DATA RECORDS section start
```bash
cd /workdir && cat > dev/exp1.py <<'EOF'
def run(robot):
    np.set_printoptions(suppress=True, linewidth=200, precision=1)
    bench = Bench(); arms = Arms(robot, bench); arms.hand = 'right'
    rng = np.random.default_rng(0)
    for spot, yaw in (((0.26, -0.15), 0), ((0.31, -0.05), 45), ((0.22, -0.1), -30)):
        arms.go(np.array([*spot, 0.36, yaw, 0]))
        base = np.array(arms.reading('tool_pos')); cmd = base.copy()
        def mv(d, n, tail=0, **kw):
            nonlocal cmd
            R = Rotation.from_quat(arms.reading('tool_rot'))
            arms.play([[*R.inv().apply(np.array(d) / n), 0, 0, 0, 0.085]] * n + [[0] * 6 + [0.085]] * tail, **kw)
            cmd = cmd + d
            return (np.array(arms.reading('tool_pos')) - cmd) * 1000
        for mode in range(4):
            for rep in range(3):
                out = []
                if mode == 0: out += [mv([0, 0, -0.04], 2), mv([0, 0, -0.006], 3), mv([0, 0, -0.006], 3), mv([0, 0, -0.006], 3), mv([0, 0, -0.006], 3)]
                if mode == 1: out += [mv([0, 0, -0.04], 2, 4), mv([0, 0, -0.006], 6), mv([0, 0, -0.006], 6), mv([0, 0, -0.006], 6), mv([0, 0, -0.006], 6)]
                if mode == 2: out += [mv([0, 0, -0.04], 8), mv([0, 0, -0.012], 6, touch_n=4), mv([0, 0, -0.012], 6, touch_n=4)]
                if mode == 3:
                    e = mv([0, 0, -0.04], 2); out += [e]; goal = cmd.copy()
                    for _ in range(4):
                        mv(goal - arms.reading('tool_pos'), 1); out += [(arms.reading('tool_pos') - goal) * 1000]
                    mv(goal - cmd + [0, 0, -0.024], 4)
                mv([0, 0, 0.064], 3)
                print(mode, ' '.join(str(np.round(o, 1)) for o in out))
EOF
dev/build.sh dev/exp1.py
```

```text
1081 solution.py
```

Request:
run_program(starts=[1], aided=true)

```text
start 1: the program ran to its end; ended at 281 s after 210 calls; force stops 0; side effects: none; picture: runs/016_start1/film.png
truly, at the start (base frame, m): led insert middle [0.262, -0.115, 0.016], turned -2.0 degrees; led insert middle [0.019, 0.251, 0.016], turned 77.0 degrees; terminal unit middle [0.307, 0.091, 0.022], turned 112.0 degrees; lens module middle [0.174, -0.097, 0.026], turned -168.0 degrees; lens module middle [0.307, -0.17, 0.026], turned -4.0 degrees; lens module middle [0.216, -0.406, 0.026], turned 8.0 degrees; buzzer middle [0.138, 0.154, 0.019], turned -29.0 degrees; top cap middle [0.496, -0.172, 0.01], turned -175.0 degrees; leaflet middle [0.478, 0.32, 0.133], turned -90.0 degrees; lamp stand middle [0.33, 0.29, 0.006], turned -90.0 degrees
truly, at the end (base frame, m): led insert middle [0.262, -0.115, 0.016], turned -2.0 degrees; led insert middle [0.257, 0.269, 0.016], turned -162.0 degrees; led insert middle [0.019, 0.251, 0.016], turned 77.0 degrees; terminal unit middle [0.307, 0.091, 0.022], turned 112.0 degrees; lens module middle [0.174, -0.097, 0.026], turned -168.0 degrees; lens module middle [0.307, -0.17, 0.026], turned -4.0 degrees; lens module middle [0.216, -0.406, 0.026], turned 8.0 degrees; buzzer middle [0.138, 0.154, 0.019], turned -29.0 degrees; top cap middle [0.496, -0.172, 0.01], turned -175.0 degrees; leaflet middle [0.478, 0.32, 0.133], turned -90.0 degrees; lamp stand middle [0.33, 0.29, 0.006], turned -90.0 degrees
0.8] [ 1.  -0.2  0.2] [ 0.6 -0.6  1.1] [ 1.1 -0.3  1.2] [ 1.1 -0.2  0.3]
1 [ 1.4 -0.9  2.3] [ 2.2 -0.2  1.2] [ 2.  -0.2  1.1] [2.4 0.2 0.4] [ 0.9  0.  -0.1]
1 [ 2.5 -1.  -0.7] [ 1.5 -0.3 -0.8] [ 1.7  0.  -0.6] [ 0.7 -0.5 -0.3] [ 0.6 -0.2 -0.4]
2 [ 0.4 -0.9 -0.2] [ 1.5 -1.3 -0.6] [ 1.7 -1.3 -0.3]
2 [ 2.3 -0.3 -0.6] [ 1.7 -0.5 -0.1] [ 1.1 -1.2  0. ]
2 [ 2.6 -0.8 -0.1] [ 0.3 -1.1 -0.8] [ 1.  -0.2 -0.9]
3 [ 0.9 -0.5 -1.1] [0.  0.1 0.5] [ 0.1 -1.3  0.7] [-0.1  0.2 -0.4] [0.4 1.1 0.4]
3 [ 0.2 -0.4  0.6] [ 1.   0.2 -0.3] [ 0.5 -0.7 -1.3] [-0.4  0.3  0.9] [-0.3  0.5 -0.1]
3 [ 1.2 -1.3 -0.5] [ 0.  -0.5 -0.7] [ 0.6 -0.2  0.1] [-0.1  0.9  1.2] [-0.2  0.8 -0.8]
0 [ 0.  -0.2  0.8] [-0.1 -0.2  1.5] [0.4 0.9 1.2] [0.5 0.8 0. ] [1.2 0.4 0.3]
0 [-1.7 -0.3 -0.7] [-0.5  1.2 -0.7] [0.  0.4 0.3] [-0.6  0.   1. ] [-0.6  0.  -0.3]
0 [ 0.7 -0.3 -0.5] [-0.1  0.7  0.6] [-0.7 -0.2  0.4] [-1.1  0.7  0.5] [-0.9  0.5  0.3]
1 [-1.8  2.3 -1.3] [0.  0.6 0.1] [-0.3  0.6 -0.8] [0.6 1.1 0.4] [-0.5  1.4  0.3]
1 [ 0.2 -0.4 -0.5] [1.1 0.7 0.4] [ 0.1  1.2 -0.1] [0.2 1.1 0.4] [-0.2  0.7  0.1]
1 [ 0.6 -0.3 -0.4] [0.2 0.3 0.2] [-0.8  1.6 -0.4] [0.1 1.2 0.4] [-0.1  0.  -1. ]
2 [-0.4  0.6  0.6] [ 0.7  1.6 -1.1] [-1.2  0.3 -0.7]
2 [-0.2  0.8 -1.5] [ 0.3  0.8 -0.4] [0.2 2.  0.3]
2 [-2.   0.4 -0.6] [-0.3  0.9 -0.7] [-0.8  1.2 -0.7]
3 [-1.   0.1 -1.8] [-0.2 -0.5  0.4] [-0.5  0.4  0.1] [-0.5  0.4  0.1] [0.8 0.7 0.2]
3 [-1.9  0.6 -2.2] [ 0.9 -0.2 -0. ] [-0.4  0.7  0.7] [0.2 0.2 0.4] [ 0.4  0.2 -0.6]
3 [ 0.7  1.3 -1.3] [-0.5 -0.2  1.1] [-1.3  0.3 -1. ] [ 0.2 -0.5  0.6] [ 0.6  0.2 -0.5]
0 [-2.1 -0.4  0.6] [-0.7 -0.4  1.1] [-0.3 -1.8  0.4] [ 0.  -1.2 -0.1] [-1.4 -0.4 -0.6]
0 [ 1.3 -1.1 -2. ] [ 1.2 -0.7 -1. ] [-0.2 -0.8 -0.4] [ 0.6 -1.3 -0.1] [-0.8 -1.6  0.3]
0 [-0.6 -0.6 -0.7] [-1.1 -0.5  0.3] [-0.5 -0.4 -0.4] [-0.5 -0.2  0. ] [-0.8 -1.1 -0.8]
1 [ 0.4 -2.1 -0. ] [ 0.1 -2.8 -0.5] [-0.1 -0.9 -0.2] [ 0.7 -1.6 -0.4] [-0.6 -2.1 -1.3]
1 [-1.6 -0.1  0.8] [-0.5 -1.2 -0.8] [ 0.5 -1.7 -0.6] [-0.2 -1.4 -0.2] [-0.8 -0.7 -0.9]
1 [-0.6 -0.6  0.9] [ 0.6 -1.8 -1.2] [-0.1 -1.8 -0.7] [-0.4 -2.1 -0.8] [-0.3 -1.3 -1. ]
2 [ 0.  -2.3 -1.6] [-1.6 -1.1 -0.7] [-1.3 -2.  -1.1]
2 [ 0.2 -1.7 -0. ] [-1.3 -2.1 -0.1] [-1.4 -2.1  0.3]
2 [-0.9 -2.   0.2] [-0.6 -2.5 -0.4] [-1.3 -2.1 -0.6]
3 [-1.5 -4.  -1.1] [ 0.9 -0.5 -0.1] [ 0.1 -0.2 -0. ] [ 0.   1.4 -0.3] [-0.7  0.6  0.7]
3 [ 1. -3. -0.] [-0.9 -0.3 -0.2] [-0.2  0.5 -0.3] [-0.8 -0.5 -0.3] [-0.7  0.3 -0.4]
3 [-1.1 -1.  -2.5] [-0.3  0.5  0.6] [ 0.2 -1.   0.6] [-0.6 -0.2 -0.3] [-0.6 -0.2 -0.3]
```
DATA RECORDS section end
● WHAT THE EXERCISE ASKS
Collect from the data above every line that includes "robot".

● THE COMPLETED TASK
def run(robot):
    bench = Bench(); arms = Arms(robot, bench); arms.hand = 'right'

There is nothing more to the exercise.